Wenceslaus Billiot, an 88-year-old native of Isle de Jean Charles, Louisiana, remembers growing up on a much different island than the two-mile sliver of his ancestral home that remains today.
“When I was a kid I used to do trapping in the back,” he said, gesturing towards the back of the small, one-story house that stands elevated on stilts to escape the floods that roll in from the bayou after nearly every storm. “You could walk for a long time. Now, nothing but water.”
As in other areas of southern Louisiana, the loss of once-vast tracts of marshland and trees has left the island exposed to hurricanes and frequent flooding has stripped the land, made farming impossible and forced residents into an annual ritual of rebuilding.
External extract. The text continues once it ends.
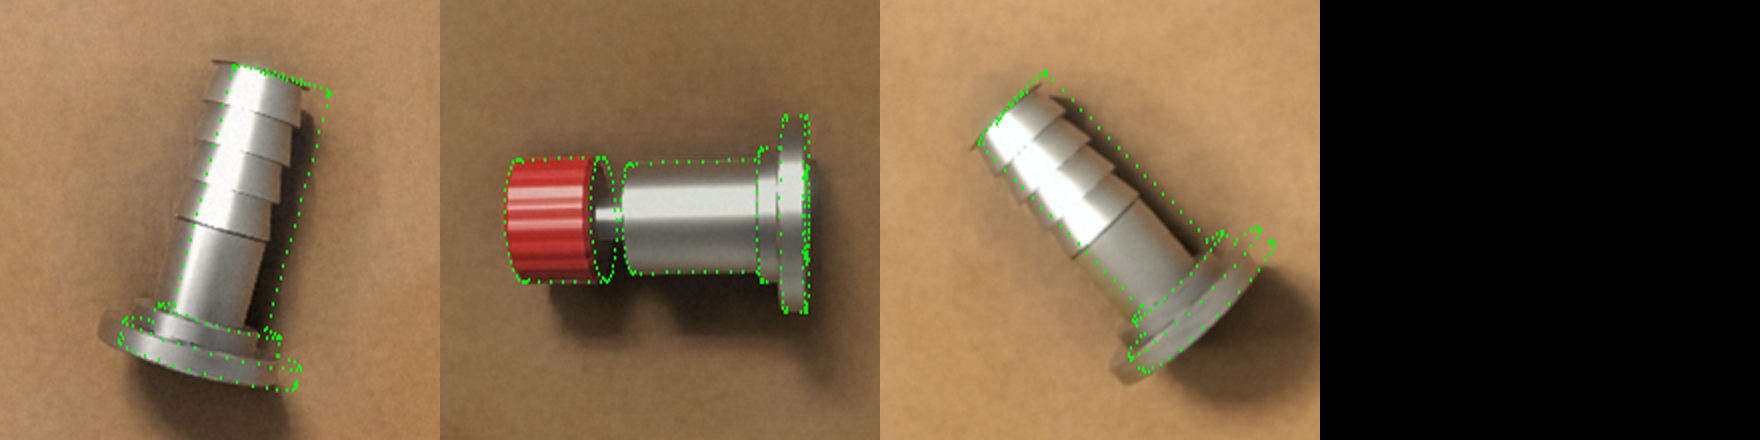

The couple, like nearly everyone on the island, belong to the Biloxi-Chitimacha-Choctaw tribe, and can trace their roots to the early 1800s when Native Americans fleeing forced relocation under the Indian Removal Act first settled the island. The tribe was quickly intertwined with the local French Cajun influence, which can still be heard in the lilting accent of Billiot and Naquin’s generation.
The back balcony overlooks a vast expanse of water leading to Terrebonne Bay and, further, the Gulf of Mexico – that now lies in his backyard.
Billiot and his equally sprightly 91-year-old wife, Denecia Naquin, are among the last remaining residents of this island, which has lost 98% of its land and most of its population to coastal erosion and rising sea levels since 1955. The population, which peaked at around 400, is now down to around 85.
‘It used to be all you could see was trees and woods,’ said Wenceslaus, father of deputy chief Boyo Billiot.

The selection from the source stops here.